I am a little tired of the complaints by developers. They are price takers and not price setters because they depend on Apple distribution infrastructure and end use devices. Most would not exist but for Apple and its pipelines. They are freeloaders.
I don’t bother trolling through the Apple app store any more because most of the apps on sale are basic, derivative, unimagative and repetitive. These days, few developers and their apps have any class or distinction. It would be good if Apple could cleanse the app store of bottom feeders. That said, it would be good if Apple could lift the quality of its own application software.
But Apple has handled these issues with its app store in such a hamfisted way that leaves one to think that an improvement in the quality of its people handling these matters is long overdue. Apple should have been steadily reducing its fee over the years because such a move has been long warranted from a business as well as legal strategy.
It is bemusing that US judges are as ‘socialist’ as those EU bureaucrats.
In terms of being a good corporate citizen, Apple’s good citizenship only extends to the US; it never donates to charities and causes outside the US despite earning profits in the ROW.
I have the minority view. I think that Apple created the iPhone, iOS, and the App Store, and should be allowed to run it the way they want. Perhaps they should lower their 30% cut, but I don’t think that they should be forced to by courts.
There’s justification for the no-steering rule. Apple doesn’t charge for apps that are free to download in the App Store. If it were not for the no-steering rule, any app could just be free in the App Store, and then direct user to pay for it elsewhere – and then Apple wouldn’t get their cut. Which again, you may argue the merits of whether Apple deserves a cut, but it’s Apple’s store and they make the rules.
What developers such as Epic want is like if I walked into a Walmart or Target and put a bunch of my products on their shelves, with notes that say “Just take, walk out of the store, and pay me for it directly at www.stiff-walmart.com.”
No. Apple always gets their cut.
That free app developer you mention needed to buy a Mac in order to develop iOS apps. That’s where Apple gets their first cut.
Then that free app dev needs to pay Apple $99/year every year for the privilege of gifting the App Store with their work, the free app. That’s another cut Apple gets.
There is a vast amount of expensive infrastructure and development that goes into the public APIs and documentation developers need, the Xcode development environment, the App Store itself (massive data centers that require huge ongoing expenses), hundreds or thousands of developer-focused employees, credit card fees, international tax calculations, and much more. Paying $99 per year and buying a device or two doesn’t begin to address the per-developer cost of all that work.
Long ago, being a developer was a far more expensive proposition, requiring developer accounts that cost thousands of dollars per year, and WWDC was similarly expensive. I think it’s good that Apple has vastly lowered the cost of entry, so you don’t have to be rich to become a developer, but it does affect the business model.
As others have said, the App Store is anything but a free market.
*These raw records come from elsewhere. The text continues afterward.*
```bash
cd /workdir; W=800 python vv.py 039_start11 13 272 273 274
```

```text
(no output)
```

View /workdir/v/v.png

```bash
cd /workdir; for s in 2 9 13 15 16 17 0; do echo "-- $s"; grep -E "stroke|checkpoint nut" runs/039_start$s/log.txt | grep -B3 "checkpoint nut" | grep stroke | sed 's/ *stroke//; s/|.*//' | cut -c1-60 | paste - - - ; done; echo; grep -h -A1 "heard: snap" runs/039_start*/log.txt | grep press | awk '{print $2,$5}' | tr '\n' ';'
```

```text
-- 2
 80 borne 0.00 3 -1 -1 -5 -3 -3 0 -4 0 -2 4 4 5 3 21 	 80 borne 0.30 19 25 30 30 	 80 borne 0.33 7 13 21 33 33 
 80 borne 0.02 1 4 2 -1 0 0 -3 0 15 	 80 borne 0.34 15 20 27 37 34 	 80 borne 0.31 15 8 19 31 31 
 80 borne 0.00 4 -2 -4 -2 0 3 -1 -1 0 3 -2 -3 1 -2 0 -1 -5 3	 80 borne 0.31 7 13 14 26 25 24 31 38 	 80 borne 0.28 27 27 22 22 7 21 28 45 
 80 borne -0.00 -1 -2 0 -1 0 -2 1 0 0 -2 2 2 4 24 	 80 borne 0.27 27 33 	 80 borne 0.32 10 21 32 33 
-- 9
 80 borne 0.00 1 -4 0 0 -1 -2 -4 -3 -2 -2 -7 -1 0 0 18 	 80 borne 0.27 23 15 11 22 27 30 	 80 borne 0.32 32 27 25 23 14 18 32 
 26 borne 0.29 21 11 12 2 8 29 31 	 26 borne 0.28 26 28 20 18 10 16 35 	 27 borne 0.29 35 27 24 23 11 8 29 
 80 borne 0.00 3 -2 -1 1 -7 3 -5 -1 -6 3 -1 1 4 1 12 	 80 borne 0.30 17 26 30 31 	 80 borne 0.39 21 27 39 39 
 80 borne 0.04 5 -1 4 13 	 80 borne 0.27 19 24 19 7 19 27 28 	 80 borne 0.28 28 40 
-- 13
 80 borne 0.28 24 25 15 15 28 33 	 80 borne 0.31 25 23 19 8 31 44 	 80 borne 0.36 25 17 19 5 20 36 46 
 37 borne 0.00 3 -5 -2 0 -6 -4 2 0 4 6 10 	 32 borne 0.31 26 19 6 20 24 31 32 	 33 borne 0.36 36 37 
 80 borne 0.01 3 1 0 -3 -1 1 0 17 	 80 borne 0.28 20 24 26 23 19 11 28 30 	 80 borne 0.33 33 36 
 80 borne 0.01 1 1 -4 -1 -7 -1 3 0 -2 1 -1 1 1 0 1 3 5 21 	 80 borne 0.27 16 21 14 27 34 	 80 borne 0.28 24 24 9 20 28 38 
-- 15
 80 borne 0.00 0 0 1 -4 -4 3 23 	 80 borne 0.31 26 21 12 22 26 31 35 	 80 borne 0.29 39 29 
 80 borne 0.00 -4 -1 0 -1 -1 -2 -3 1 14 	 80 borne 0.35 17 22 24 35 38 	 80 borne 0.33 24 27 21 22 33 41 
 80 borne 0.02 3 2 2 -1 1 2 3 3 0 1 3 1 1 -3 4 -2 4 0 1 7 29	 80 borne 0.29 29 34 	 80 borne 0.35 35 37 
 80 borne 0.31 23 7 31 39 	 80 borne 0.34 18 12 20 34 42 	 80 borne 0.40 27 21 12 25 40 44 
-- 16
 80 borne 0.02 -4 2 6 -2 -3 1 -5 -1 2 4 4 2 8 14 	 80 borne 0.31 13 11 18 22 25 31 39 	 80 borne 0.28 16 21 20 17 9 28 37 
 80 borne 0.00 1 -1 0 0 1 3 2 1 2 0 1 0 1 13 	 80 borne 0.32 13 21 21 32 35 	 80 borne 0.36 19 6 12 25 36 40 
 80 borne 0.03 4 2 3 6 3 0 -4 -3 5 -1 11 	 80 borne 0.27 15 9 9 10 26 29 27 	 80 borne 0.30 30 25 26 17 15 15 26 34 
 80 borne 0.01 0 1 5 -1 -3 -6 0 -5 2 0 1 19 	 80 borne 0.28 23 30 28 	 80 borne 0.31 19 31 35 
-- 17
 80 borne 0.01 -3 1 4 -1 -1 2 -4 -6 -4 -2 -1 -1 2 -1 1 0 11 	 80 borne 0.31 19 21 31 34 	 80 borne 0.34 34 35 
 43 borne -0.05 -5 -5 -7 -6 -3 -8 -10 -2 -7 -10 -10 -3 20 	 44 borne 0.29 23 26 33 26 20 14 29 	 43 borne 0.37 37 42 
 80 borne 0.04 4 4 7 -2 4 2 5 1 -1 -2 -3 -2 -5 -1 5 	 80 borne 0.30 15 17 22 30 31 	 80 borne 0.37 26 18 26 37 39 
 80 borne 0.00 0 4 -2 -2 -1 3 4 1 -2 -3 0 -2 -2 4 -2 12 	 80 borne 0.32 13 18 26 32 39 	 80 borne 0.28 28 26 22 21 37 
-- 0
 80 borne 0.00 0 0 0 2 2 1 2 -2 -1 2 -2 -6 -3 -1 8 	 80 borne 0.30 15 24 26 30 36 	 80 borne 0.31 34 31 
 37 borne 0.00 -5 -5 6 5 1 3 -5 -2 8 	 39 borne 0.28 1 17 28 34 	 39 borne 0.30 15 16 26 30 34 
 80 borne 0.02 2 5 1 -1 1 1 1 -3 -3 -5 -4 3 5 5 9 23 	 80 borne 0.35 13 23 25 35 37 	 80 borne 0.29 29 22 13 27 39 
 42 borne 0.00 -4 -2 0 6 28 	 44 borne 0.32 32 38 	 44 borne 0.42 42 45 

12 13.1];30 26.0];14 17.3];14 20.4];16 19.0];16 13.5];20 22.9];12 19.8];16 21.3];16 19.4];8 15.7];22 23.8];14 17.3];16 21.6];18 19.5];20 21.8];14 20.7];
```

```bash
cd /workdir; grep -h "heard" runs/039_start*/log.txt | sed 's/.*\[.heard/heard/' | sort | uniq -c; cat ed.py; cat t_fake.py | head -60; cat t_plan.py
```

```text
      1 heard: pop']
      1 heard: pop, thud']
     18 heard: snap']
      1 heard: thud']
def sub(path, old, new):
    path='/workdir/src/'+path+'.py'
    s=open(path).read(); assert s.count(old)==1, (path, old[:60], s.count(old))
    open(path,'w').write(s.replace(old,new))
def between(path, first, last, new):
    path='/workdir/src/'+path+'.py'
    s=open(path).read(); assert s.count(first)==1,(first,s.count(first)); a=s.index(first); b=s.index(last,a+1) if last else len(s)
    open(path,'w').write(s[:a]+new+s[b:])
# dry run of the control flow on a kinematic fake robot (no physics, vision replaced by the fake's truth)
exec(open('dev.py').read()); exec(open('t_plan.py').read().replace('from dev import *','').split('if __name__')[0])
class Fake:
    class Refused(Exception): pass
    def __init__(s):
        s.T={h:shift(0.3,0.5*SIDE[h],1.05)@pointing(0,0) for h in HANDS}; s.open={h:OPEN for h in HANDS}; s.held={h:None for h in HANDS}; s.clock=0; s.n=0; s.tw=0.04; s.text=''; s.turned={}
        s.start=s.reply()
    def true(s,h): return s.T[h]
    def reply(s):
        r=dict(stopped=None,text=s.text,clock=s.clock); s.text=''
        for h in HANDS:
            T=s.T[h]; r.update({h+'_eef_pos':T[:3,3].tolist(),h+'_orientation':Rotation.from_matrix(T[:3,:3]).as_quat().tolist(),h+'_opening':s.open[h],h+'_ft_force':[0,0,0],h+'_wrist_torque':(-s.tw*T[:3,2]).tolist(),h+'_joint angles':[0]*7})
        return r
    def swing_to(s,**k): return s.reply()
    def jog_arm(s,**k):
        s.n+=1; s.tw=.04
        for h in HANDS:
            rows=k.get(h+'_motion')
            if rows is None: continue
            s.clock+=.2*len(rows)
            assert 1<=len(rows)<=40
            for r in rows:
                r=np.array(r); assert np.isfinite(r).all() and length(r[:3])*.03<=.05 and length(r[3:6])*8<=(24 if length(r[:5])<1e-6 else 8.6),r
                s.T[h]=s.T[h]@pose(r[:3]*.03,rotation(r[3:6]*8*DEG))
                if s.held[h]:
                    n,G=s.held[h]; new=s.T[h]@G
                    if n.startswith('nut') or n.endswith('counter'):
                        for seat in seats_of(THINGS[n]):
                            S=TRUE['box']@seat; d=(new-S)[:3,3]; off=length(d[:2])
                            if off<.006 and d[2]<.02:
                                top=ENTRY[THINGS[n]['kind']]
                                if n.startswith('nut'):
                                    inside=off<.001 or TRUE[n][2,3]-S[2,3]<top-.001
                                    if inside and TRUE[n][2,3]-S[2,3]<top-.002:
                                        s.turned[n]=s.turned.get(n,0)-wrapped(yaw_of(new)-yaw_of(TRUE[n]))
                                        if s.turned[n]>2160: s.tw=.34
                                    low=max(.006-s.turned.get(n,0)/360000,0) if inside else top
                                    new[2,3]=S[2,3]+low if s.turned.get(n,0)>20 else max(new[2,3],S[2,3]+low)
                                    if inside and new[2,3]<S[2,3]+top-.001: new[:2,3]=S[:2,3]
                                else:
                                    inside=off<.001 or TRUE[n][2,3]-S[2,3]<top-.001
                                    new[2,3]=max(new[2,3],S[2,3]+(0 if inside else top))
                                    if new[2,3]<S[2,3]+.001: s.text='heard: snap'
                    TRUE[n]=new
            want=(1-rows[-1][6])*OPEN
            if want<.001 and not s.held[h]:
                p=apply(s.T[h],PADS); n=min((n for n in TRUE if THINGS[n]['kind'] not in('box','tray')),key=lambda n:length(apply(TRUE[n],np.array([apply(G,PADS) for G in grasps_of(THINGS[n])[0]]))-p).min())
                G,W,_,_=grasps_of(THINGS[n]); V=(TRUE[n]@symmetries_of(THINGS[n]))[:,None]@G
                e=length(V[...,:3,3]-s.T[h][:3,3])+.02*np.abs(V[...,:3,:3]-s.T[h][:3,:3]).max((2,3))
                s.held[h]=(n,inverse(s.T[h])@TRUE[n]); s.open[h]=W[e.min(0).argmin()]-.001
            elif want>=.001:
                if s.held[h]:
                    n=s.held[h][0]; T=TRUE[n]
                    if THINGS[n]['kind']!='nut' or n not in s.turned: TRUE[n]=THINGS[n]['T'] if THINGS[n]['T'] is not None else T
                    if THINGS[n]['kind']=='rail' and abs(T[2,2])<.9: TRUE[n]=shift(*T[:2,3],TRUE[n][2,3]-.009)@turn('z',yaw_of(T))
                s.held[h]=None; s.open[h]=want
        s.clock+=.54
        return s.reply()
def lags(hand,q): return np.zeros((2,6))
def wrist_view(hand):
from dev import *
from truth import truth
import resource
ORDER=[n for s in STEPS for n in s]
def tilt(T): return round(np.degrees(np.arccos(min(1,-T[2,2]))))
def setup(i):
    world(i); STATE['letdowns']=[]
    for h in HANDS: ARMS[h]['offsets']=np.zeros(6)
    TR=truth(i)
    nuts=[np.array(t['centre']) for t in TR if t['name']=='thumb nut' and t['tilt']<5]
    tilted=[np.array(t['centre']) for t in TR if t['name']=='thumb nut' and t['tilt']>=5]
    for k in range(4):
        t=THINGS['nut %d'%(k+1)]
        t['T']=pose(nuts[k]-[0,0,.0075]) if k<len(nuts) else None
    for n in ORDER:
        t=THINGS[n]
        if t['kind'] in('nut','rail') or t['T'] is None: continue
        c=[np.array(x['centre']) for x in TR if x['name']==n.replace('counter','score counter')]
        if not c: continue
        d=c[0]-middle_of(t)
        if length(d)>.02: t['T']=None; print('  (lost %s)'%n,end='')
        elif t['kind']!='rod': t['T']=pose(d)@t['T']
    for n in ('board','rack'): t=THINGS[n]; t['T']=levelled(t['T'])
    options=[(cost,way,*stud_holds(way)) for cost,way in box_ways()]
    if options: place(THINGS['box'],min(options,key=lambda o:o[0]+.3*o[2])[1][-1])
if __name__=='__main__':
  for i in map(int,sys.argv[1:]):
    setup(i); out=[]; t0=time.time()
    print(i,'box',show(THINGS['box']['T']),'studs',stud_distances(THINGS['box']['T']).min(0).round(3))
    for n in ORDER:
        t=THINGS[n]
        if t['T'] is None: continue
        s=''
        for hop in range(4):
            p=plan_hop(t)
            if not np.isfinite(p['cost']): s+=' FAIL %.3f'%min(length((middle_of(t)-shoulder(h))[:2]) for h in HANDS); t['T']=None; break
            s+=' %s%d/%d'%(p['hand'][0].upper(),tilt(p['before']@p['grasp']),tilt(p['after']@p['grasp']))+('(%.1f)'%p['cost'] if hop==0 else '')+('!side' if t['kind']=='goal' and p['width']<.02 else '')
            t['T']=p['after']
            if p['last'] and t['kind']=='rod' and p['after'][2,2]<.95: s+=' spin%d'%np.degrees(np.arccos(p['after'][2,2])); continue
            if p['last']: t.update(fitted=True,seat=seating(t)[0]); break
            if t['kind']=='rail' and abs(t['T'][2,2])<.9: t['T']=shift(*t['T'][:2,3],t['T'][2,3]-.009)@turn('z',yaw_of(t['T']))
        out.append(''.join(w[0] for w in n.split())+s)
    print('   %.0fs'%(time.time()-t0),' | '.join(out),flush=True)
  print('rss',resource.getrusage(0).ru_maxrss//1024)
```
It’s a highly controlled market, with all the advantages and disadvantages inherent in that.
I don’t think anybody is arguing that. The point was to refute the incorrect to claim that “Apple wouldn’t get a cut”. They clearly do get a cut and they will continue to do so.
Now if that cut is sufficient to cover their App Store cost or if it should be, is an entirely different question.
I will state that if devs stopped developing for the App Store, the ecosystem would likely collapse and iPhone would have no future. Hence, these days (not historically, but now certainly), it is not unreasonable to consider that Apple providing tools for iOS development and running a market place for curation and distribution is simply their marketing expense to ensure that devs keep developing so their ecosystem stays attractive and healthy. Sales of iOS devices in 2024 garnered Apple ~$90B in profit — I’d argue such marketing expense is thus quite well spent money.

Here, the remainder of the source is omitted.